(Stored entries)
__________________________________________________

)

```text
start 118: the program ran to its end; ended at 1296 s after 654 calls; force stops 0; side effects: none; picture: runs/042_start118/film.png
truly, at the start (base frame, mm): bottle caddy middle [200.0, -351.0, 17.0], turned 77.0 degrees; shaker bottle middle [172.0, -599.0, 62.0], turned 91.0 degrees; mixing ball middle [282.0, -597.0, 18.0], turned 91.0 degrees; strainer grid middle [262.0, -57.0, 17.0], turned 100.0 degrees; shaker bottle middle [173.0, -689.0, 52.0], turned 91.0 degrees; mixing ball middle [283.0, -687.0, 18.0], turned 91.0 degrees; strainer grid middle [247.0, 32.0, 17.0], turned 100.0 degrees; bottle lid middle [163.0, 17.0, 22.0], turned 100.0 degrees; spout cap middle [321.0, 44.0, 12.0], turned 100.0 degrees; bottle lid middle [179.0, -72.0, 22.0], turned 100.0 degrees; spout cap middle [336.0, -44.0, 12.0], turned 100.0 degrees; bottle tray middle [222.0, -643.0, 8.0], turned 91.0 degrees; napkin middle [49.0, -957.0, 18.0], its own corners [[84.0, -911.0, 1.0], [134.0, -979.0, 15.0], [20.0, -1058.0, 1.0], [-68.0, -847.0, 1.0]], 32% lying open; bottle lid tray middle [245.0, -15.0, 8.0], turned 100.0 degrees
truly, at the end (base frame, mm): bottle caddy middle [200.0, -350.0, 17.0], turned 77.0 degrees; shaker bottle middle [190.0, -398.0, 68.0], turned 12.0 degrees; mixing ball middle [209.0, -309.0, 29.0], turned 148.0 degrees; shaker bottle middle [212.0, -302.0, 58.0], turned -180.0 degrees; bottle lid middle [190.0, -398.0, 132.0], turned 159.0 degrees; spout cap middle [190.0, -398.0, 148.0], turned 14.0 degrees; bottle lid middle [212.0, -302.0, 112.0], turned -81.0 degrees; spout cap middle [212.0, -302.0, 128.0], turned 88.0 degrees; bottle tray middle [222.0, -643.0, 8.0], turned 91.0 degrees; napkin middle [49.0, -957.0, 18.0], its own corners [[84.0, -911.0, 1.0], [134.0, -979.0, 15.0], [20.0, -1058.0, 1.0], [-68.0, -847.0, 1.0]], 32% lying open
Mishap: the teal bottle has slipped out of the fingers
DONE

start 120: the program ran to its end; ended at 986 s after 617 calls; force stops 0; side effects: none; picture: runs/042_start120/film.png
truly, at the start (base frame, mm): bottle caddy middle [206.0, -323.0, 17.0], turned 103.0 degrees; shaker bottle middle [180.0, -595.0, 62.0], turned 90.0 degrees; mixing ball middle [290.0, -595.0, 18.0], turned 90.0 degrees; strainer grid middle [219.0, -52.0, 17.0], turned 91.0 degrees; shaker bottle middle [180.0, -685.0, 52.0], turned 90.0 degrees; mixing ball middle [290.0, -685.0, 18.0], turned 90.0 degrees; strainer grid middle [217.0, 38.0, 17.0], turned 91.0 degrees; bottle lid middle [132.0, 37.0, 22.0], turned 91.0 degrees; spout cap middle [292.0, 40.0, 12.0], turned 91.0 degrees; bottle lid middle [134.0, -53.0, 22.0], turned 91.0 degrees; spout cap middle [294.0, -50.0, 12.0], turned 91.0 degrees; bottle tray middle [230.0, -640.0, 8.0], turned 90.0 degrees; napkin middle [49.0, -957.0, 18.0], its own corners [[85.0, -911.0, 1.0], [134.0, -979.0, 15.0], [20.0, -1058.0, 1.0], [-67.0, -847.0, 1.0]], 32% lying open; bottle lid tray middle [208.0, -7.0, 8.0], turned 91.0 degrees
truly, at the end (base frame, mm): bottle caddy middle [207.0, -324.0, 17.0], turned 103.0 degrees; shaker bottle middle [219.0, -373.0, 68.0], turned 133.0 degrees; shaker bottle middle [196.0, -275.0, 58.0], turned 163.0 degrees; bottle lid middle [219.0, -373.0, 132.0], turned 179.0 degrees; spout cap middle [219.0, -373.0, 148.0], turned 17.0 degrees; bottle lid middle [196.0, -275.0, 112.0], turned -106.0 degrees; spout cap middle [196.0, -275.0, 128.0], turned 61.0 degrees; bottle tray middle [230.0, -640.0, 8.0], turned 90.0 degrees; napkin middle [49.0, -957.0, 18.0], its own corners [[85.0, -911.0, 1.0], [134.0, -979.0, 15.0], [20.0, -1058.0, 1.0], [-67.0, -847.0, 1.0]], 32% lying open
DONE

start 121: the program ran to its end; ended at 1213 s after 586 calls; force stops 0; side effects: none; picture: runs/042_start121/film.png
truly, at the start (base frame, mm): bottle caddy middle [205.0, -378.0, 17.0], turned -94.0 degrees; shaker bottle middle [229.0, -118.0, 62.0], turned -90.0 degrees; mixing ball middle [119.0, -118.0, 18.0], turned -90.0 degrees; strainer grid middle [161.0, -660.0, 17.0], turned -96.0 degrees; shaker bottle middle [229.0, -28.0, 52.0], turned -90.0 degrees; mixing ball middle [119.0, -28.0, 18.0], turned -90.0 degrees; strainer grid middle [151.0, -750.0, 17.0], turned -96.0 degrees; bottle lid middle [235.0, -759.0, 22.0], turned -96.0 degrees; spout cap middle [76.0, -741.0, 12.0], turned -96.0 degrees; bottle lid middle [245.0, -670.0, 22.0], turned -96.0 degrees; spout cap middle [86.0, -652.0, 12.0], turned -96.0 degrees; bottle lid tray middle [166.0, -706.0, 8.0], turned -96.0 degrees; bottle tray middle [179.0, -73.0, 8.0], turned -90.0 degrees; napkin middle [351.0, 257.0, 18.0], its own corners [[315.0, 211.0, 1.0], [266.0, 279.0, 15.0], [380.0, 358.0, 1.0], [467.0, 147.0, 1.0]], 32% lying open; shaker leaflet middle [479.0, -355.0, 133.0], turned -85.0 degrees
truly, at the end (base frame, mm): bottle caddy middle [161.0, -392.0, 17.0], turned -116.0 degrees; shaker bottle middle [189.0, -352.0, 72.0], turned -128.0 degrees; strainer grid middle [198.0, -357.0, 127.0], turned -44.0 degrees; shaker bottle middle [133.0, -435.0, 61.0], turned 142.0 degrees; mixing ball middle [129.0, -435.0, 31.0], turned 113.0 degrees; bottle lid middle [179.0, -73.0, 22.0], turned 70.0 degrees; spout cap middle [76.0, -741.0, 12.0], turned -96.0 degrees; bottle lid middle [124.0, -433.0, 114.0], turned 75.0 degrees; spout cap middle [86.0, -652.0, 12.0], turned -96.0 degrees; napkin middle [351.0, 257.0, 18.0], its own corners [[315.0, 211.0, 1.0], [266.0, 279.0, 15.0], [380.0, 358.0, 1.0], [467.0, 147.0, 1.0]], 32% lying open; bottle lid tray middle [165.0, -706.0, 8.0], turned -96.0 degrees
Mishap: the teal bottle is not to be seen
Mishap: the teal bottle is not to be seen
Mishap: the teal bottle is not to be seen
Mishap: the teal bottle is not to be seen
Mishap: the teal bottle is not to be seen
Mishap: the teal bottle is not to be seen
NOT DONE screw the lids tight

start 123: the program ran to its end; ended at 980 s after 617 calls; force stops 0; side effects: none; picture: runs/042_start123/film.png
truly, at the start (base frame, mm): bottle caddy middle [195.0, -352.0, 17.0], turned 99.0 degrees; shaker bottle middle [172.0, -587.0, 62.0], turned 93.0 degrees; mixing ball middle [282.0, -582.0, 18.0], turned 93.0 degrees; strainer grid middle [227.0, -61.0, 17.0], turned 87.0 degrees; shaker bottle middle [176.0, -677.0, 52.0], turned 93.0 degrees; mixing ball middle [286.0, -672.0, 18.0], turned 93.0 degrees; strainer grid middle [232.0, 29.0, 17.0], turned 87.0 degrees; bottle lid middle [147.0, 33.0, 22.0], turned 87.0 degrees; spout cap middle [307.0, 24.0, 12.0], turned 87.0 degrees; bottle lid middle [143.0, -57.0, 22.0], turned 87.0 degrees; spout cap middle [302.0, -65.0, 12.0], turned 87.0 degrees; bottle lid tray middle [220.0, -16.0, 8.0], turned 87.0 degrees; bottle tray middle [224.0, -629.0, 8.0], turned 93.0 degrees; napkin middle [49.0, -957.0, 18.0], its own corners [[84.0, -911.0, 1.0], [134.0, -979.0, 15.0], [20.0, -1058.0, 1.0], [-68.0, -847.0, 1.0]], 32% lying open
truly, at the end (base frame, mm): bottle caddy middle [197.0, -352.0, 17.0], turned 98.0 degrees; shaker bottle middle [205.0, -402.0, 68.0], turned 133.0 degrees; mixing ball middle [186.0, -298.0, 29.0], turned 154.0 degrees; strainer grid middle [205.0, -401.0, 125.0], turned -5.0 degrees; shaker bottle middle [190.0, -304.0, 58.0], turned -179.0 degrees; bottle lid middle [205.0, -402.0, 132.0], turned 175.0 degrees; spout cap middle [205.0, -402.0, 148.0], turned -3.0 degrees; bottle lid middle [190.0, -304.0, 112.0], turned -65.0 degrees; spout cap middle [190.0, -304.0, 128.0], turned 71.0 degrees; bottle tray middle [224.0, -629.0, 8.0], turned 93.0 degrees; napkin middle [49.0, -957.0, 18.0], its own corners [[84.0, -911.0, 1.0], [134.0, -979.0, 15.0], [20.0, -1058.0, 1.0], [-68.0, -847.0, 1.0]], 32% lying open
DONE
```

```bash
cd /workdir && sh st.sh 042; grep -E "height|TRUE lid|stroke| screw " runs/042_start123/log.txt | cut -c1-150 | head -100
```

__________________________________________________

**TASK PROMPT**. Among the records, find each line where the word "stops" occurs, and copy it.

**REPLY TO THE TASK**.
start 118: the program ran to its end; ended at 1296 s after 654 calls; force stops 0; side effects: none; picture: runs/042_start118/film.png
start 120: the program ran to its end; ended at 986 s after 617 calls; force stops 0; side effects: none; picture: runs/042_start120/film.png
start 121: the program ran to its end; ended at 1213 s after 586 calls; force stops 0; side effects: none; picture: runs/042_start121/film.png
start 123: the program ran to its end; ended at 980 s after 617 calls; force stops 0; side effects: none; picture: runs/042_start123/film.png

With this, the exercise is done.